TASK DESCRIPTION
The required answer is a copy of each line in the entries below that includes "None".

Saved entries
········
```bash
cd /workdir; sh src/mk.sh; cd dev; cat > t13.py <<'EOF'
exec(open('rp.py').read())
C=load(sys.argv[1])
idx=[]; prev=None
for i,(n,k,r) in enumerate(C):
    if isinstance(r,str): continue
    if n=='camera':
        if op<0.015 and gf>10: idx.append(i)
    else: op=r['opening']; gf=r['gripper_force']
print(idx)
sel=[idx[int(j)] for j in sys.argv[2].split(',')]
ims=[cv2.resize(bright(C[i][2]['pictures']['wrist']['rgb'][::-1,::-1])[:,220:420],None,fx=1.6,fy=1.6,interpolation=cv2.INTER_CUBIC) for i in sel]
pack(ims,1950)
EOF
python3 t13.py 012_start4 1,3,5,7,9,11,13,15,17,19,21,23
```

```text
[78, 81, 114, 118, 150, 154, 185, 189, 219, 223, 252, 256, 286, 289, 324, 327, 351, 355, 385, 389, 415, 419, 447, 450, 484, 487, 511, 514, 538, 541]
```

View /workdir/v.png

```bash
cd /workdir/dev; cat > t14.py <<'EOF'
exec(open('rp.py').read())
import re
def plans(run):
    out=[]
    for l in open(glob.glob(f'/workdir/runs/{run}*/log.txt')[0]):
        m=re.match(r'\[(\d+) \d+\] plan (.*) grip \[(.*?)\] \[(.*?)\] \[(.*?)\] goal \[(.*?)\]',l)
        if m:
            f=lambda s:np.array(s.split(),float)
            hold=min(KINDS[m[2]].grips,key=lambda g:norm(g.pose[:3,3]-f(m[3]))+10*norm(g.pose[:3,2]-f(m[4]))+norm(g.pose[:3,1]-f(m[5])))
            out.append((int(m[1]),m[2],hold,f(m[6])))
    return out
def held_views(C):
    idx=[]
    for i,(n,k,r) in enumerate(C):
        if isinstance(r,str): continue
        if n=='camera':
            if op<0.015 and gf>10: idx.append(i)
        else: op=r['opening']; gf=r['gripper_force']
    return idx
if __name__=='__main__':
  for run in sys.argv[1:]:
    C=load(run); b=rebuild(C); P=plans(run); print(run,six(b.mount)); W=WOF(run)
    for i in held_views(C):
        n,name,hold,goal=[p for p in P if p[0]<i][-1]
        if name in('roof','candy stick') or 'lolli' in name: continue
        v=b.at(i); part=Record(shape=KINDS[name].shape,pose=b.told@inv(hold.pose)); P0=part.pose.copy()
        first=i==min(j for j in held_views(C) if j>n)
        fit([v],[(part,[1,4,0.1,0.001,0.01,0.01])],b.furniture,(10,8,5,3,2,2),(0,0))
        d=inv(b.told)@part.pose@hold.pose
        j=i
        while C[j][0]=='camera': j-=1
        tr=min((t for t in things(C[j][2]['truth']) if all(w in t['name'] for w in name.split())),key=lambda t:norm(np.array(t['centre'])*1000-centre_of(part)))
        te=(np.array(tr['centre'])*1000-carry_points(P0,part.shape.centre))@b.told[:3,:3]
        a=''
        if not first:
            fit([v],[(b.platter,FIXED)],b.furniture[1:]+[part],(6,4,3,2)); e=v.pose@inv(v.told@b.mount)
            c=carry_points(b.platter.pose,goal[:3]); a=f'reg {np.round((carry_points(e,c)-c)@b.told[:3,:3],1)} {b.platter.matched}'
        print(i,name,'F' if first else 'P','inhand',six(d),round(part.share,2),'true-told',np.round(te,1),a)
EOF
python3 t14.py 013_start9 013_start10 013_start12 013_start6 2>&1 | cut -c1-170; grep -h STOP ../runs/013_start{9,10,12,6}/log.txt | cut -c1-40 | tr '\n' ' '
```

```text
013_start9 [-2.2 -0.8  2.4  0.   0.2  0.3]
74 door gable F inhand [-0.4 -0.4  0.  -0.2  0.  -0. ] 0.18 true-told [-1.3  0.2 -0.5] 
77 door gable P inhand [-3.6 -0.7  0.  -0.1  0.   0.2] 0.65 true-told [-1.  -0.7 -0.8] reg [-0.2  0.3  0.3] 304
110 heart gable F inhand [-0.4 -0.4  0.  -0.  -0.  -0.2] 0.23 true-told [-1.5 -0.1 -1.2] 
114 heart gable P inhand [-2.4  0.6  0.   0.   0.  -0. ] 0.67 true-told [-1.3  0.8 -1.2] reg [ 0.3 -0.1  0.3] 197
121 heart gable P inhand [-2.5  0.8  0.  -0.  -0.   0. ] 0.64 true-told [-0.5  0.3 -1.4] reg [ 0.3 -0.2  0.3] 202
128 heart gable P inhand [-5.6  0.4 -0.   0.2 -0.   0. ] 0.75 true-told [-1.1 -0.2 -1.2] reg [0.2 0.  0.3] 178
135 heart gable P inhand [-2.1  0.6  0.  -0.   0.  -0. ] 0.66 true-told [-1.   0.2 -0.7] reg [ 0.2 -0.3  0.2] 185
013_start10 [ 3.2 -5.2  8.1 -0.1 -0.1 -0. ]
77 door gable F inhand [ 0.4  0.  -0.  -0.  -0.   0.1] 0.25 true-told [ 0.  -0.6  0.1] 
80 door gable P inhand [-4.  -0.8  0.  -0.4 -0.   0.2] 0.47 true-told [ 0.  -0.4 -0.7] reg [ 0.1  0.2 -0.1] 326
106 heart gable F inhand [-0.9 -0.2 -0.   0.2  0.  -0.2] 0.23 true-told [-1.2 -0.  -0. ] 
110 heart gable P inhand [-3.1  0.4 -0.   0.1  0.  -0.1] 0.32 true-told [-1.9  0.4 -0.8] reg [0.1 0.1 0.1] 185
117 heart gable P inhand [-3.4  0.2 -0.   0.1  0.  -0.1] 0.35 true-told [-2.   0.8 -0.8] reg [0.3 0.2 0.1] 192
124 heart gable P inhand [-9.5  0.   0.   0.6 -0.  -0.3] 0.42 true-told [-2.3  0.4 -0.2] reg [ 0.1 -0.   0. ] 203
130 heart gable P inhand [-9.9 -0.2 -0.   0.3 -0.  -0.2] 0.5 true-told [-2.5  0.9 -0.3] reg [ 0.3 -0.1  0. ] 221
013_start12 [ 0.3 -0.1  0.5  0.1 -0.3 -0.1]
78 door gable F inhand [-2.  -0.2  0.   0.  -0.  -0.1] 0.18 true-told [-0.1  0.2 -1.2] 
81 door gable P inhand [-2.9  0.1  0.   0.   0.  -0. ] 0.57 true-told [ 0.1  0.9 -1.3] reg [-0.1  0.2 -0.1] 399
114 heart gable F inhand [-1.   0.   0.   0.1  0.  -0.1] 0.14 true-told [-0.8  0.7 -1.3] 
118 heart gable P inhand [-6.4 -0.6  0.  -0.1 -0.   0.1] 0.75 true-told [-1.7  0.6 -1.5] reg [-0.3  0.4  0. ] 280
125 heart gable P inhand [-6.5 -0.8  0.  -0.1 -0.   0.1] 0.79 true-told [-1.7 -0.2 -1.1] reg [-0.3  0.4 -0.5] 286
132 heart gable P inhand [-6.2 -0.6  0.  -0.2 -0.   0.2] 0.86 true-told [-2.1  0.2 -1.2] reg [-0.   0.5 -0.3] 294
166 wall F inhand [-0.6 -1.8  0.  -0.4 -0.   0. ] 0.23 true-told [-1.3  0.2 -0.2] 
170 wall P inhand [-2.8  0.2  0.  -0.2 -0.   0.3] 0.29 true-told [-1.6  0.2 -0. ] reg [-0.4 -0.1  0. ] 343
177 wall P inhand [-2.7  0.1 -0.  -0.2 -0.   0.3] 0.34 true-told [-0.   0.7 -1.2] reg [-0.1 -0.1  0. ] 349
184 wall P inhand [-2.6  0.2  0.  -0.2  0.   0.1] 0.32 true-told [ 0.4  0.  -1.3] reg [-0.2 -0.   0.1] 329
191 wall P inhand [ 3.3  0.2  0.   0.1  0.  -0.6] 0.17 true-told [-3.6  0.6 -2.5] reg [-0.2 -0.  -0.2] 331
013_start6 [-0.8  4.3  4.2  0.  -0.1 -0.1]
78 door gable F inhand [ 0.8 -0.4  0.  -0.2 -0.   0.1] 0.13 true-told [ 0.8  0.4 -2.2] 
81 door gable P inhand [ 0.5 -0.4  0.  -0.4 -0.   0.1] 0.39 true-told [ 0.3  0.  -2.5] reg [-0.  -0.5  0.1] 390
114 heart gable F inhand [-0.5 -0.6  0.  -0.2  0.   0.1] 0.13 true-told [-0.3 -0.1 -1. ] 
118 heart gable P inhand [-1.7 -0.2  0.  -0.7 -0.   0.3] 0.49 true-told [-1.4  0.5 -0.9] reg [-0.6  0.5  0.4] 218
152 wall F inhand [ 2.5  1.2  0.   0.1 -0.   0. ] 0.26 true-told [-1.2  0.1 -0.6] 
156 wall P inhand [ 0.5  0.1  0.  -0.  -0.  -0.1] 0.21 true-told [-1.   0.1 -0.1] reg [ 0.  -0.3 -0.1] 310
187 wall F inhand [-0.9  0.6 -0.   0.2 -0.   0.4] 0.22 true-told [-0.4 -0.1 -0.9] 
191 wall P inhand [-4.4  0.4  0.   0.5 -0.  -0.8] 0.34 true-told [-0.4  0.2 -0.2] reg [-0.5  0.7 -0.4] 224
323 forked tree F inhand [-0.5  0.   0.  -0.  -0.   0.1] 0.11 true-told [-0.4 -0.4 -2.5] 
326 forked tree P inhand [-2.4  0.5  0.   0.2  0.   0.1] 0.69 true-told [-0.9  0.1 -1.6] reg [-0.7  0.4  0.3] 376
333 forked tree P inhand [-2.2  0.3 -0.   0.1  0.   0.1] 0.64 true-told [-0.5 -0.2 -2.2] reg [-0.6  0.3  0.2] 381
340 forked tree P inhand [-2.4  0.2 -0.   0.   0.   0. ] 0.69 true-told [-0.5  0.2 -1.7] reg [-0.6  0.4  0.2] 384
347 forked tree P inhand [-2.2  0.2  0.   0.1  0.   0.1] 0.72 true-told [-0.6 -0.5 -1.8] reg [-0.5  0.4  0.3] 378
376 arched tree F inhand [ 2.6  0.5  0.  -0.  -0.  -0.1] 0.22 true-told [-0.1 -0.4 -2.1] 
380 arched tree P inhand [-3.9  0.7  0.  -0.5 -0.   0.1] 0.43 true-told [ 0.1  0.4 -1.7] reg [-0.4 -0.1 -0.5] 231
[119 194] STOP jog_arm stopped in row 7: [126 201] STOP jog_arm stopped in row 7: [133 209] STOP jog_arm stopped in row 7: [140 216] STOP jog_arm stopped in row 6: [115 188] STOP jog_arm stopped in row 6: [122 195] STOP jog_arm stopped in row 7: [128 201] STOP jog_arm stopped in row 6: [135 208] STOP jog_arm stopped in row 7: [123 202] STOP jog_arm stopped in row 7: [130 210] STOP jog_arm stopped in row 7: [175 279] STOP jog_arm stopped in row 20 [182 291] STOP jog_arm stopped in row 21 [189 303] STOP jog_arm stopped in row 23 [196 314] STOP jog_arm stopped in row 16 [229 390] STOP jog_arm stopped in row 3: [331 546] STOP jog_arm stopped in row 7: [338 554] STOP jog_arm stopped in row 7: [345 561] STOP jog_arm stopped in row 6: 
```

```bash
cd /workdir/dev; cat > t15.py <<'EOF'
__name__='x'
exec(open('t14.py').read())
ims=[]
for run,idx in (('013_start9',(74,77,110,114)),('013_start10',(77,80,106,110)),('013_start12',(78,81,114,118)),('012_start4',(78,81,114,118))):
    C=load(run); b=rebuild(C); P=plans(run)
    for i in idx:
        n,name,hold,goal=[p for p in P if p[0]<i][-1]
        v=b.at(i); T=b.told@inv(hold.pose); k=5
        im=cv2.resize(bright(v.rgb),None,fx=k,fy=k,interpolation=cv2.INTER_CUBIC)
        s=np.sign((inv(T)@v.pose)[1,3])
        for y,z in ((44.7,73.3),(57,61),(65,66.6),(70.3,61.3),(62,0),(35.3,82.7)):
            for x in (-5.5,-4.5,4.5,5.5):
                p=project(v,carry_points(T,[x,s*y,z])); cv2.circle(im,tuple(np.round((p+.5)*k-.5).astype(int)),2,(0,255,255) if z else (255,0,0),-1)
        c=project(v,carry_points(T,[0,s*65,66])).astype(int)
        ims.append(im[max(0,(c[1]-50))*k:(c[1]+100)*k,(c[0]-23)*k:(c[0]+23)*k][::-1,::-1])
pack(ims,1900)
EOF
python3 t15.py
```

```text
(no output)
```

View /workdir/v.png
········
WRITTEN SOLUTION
idx=[]; prev=None
ims=[cv2.resize(bright(C[i][2]['pictures']['wrist']['rgb'][::-1,::-1])[:,220:420],None,fx=1.6,fy=1.6,interpolation=cv2.INTER_CUBIC) for i in sel]
        im=cv2.resize(bright(v.rgb),None,fx=k,fy=k,interpolation=cv2.INTER_CUBIC)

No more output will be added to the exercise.